Türkiye'de en üst seviyede askerî ve siyasî görevlerde (Bakanlık, Başbakanlık, Meclis ikinci Başkanlığı...) bulunmuş olan Orbay, aynı hususla ilgili olarak şunları kaydediyor: "ismet Paşa, anlaşıldığına göre, Lozan'da ingilizlerle bir çeşit gizli arabuluculuk rolü oynayan istanbul Yahudi Hahambaşı Haim Naum Efendinin telkinleriyle, Hilâfetin artık ne şekilde olursa olsun Türkiye'de devamına müsaade edilmeyip, derhal kaldırılması fikrini tamamıyla benimsemiş bulunuyordu." (Feridun Kandemir, Hatıraları ve Söyleyemedikleri ile Rauf Orbay, s, 96)

* * *
Bir sonraki yazıda, Haim Naum'un (Hayim Nahum) gerek Lozan'da ve gerekse Konferansın kesintiye uğramasının ardından çeşitli ülkelerin başkentlerinde yürüttüğü lobi faaliyetleri ile Ankara'da yaptığı temaslara ve bütün bu olup bitenler karşısında Bediüzzaman Said Nursî'nin sergilemiş olduğu ilmî/fikrî duruşun ne anlama geldiği üzerinde durmaya çalışalım. hain haim naum'un yediği nanelere değineceğim.

bir kısmı alıntıdır, metin bütünlüğünü korumak için alıntı ibaresi eklemedim.
Yukarıda sıraladığımız bütün bu kaynaklar, Hahambaşı Haim Naum'un Lozan görüşmeleri münasebetiyle Türkiye üzerinden yürütmüş olduğu hainane lobi faaliyetlerinden, doğrudan veya dolaylı şekilde bahsediyor.

Kaynaklar, Lozan'da Türkiye'nin bazı isteklerinin (mülkî tamamiyet gibi) kabul edilmesi karşılığında, Türk milletinin din ve mukaddesatı adına ne varsa yıkılması, terk edilmesi ve din dışı reformların bir an evvel yapılması şartının ileri sürüldüğünü ve bilâhare bunların tatbik sahasına konulduğunu açıkça iddia ediyor.

işin garip bir diğer yönü, bu kaynaklarda böyle âşikâre bir sûrette dile getirilen o korkunç iddiaları şimdiye kadar hiçkimse ortaya çıkıp da yalanlamadı, yalanlamaya cesaret dahi edemedi.
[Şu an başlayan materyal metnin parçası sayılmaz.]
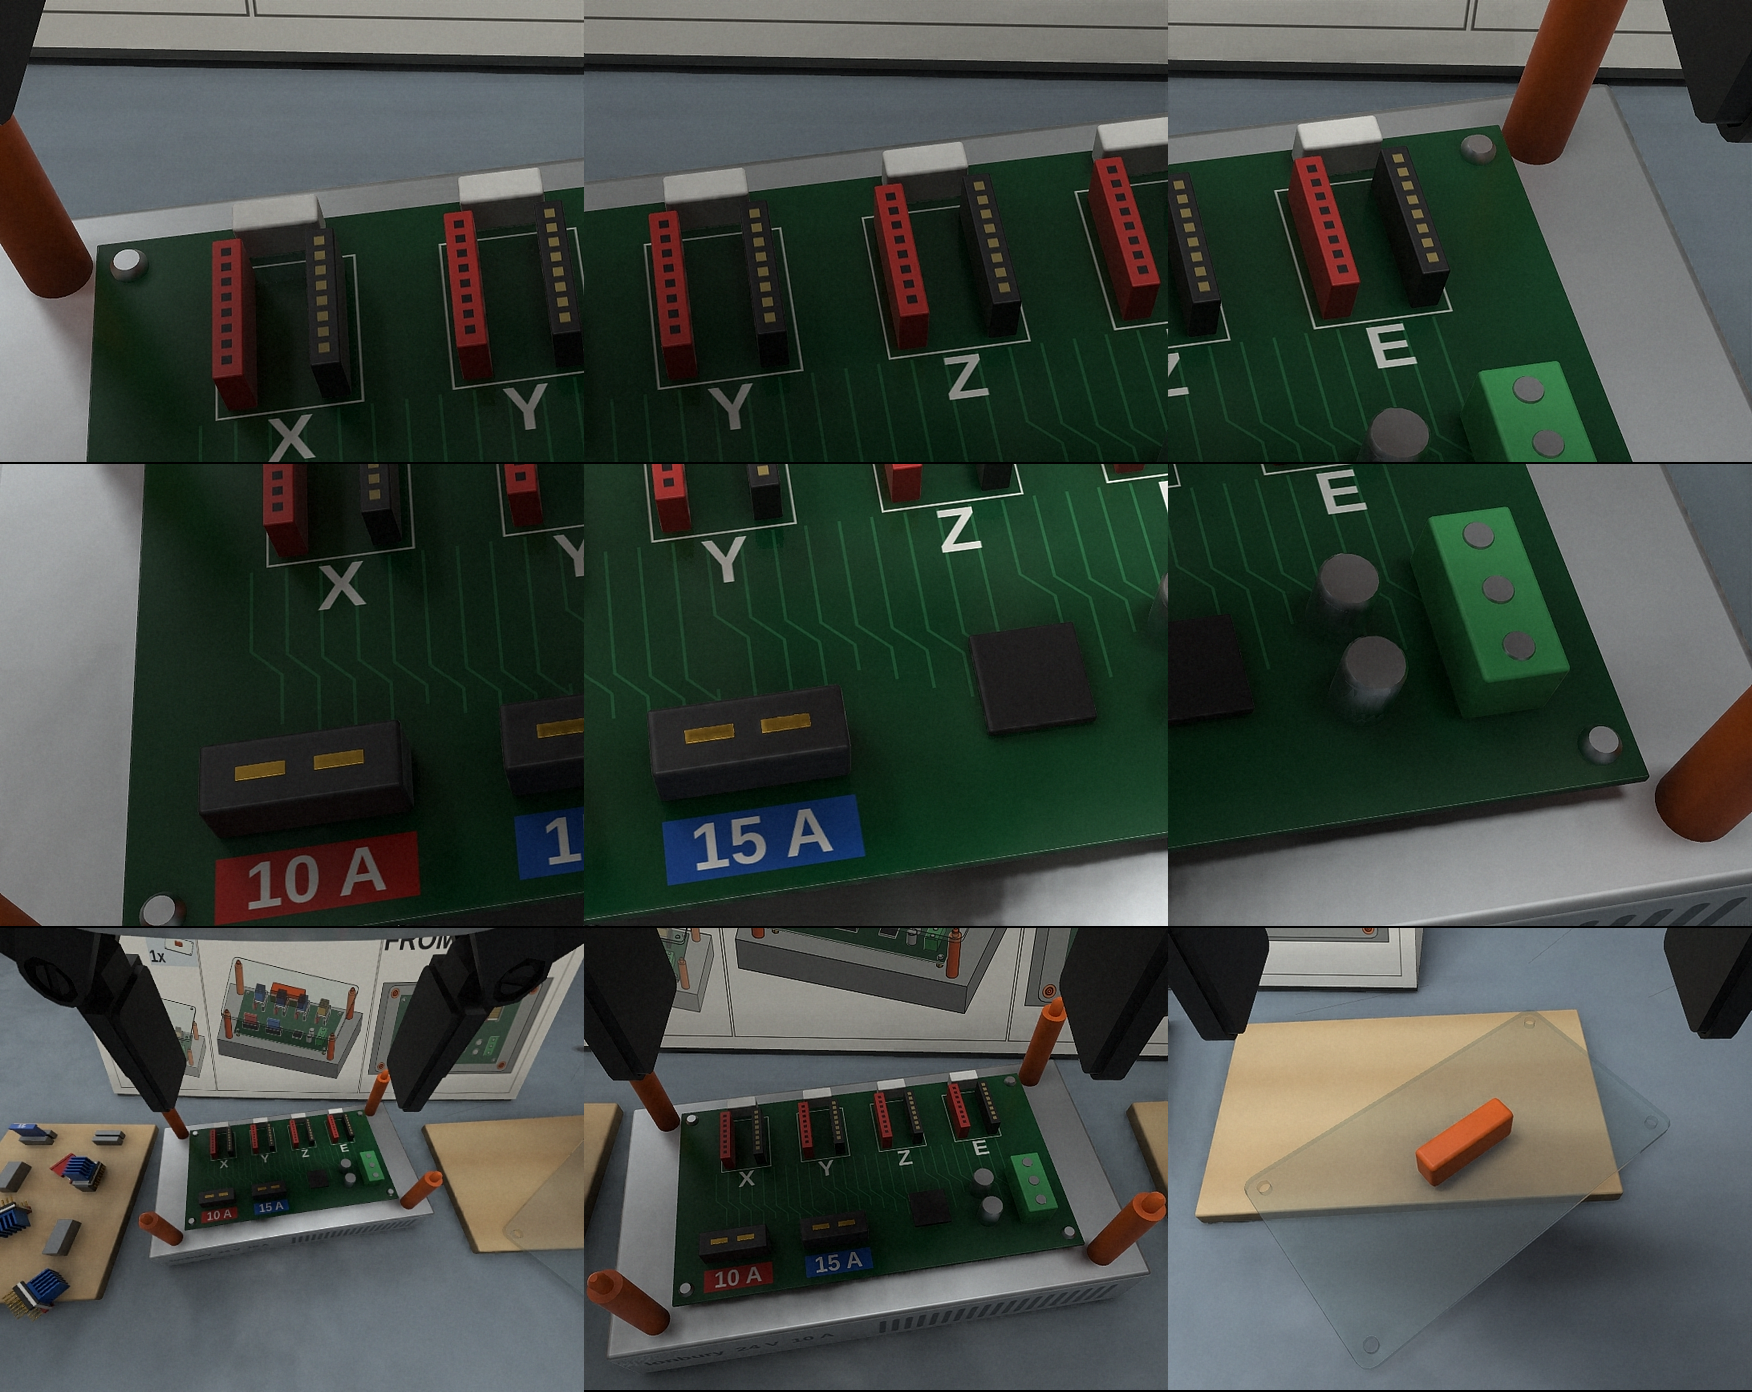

Bundan sonra da edemez. Zira, mızrak çuvala sığmıyor.

iddialar cevapsız kaldı gerçi, ancak iddia sahiplerinin başına ise gelmeyen kalmadı.

Lozan'daki görüşmeyi beğenmeyen ve bunu tenkit etmekten çekinmeyen Trabzon mebusu Ali Şükrü Beyin, Erzurum mebusu Hüseyin Avni Beyin, Başvekillik de yapmış olan Rauf Orbay'ın, Kadir Mısıroğlu'nun, Necip Fazıl'ın ve bilhassa Bediüzzaman Said Nursî'nin başına gelenleri hatırlayın, ne demek istediğimiz daha iyi anlaşılır.

Ve, iddialar

Lozan görüşmelerinin bütün hararetiyle devam ettiği ve tartışıldığı günlerde Ankara'da bulunan Bediüzzaman Said Nursî, o zamana dair dehşet uyandıran bir tesbitini şu sözlerle ifade eder: "1338'de (1923) Ankara'ya gittim. islâm ordusunun Yunan'a galebesinden neş'e alan ehl-i imanın kuvvetli efkârı içinde, gayet müdhiş bir zındıka fikri, içine girmek ve bozmak ve zehirlendirmek için dessasane çalıştığını gördüm. Eyvah dedim, bu ejderha imanın erkânına ilişecek! ... Maatteessüf, o dinsizlik fikri hem inkişaf etti, hem kuvvet buldu." (Yirmiüçüncü Lem'a, ihtar bölümü)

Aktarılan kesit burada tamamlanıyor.